Matlab code to reproduce computations in [Dodson and Sandstede 2019].
This repository provides Matlab code to solve for spiral wave patterns, spectra, and additional related tasks from S Dodson and B Sandstede. Determining the source of period-doubling instabilities in spiral waves. SIAM Journal on Applied Dynamical Systems 18 (2019) 2202-2226. Details about the methods can be found in the paper, here we provide instructions on how to run the codes.

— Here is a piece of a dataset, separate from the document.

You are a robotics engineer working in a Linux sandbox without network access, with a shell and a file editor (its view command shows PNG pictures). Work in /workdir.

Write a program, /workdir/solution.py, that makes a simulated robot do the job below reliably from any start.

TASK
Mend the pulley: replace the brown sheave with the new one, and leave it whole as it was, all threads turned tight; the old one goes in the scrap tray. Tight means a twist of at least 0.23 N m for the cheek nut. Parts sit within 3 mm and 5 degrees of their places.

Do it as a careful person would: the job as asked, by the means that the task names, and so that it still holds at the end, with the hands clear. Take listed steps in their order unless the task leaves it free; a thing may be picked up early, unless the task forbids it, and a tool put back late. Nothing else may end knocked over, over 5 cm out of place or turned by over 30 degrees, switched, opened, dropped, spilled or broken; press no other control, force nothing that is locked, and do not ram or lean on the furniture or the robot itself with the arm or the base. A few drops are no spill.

In general, the codes are organized into folders by task, and the contents of each folder are described in the relevant sections. The folder Util contains utility functions that one or more scripts may call. The scripts work for the Karma and Rössler models by calling the model specific functions, which lie in the Util folder, and much of this code can be adapted for other reaction-diffusion systems by modifying these model specific functions.
Contains files for Rössler and Karma model asymptotic wave trains, spirals on bounded disks, and boundary sinks which can be used as initial conditions for solving or continuing systems. Files are labeled with model and key system or numerical parameters.
All patterns are set up as root finding problems using the built-in Matlab solver fsolve. The Matlab scripts used to solve each of the patterns is listed below.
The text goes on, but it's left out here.